In his own honest contribution to the debate on resource control, Sir Ahmadu Bello, the late Sardauna of Sokoto and Premier of the defunct Northern Region stated: "No nation should sacrifice its valuable resources for the sake of short-term monetary benefits. By extracting oil without regard to the side effects on the quality of citizens' health and longevity, the nation does not improve either its social or its economic sectors; instead a declining trend will be onset. Those who may feel that the problems of oil-producing area are not in their backyard, and who may feel a safe distance from the oil communities, should be reminded that Nigeria is an entity within one environment; decay in one part will ultimately affect the rest of the nation. The fate of the mineral producing communities should be of concern to all of us. When ordinary people and their environment become victims of destructive economic expansion without adequate protection or provision of alternative means to improve their social and economic circumstances, they will remain vulnerable. Therefore, the need to broaden the social responsibility and performance of the oil industry in order to maintain economic progress with environmental balance should be a better compulsion".

That was by the late Ahmadu Bello, whose 21st century successors have decided to exhibit the cloven hoof, by giving vent to rancid insensitivities and insufferable insolence that cry havoc to high heaven. The suit by the 22 governors against the littoral States should be seen from the angle of vision of immemorial usage and people's ineluctable need for drama in some form. It is entirely bereft of commonsense, and shows utter disregard for the plight and mood of the people of the Niger Delta, the wealth from whose land has sustained this country for upward of four decades.
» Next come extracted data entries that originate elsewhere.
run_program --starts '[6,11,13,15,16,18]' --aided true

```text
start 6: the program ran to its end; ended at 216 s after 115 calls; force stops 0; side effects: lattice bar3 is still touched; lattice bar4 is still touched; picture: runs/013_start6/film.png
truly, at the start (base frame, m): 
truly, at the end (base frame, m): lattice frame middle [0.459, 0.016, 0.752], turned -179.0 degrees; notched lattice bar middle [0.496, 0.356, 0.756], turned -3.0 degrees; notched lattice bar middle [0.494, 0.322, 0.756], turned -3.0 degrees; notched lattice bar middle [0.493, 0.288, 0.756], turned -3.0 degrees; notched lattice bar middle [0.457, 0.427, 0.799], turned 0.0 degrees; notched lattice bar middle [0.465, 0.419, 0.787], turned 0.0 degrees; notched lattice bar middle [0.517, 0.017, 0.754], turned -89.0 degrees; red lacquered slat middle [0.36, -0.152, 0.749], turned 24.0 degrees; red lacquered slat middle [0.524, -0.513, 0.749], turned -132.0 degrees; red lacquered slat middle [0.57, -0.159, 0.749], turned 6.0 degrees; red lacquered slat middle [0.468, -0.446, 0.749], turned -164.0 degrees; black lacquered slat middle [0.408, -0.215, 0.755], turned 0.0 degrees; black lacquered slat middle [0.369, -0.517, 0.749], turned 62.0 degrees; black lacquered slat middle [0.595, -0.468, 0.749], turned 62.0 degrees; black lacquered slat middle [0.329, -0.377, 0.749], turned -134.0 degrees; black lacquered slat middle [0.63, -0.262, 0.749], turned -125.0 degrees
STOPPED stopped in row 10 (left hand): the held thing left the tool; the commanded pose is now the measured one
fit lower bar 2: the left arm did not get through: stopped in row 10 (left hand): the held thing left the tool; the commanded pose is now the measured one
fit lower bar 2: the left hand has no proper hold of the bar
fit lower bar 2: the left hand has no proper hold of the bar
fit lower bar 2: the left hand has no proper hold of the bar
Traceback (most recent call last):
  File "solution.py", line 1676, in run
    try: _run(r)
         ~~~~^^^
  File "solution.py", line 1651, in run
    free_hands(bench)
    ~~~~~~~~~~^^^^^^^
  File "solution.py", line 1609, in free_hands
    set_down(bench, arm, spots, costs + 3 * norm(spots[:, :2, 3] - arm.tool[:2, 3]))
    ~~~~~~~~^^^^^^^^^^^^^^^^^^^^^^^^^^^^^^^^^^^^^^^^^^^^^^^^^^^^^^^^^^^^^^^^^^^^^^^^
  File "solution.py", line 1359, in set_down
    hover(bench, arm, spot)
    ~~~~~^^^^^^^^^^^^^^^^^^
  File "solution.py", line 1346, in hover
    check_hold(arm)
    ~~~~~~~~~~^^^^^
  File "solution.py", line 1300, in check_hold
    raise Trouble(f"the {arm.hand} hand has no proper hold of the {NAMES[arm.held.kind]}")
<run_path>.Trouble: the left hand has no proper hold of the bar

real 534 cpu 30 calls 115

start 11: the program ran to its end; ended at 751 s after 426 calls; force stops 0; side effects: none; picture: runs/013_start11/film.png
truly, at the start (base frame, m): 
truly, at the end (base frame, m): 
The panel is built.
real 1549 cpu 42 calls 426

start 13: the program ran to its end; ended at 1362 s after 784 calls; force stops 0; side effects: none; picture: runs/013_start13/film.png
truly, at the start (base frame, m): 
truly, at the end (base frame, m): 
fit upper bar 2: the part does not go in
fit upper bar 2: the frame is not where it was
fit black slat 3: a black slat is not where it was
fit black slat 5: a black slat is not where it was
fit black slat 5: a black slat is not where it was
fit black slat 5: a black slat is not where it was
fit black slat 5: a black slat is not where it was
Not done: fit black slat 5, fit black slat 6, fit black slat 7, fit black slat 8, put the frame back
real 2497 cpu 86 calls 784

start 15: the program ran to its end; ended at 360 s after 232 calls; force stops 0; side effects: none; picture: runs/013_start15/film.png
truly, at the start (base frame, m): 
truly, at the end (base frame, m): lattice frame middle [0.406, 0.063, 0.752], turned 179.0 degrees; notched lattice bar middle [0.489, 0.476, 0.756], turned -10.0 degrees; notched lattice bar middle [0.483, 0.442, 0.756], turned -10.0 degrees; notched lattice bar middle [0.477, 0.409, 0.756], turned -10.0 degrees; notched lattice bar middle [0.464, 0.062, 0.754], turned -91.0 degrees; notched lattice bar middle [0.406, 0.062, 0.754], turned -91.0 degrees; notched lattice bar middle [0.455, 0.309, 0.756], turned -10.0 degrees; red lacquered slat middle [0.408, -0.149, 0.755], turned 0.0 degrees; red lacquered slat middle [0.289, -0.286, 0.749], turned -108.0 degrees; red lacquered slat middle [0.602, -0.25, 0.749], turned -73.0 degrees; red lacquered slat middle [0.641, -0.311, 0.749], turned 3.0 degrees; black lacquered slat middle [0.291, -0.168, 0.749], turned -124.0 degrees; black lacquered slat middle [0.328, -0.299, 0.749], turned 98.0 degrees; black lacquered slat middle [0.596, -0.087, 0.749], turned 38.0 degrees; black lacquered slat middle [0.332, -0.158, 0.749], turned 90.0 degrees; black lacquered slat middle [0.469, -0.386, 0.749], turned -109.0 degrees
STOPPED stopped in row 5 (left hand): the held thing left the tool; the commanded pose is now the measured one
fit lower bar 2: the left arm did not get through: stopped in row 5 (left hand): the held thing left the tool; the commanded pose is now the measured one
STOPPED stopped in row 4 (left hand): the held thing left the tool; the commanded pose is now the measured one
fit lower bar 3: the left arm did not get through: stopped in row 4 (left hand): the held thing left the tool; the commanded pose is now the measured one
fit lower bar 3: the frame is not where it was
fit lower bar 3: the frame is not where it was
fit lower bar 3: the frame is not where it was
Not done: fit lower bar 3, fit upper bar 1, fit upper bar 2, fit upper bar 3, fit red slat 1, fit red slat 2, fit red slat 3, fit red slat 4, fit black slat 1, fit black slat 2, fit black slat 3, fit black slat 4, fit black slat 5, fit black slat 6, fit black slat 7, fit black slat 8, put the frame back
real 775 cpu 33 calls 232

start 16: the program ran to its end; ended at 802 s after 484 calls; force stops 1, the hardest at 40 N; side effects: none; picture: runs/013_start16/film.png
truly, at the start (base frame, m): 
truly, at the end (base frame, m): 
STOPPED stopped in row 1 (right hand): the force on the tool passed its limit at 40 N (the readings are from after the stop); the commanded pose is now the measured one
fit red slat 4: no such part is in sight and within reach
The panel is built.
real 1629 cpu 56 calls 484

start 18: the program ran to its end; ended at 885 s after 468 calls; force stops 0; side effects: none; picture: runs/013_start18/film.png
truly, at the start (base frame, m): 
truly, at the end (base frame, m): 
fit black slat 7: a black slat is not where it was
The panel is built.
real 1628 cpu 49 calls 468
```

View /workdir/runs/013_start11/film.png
That extreme poverty, misery and despair stare the citizens of the region hard in the face means nothing to the starry-eyed and selfish governors, who may never have visited the ecologically degraded source of their livelihood. What the President couldn't achieve by his studied opposition to the abolition of the Onshore/Offshore dichotomy, the 22 governors intend to achieve by a vexatious legal and political war against the South-South. One can only wish them good luck!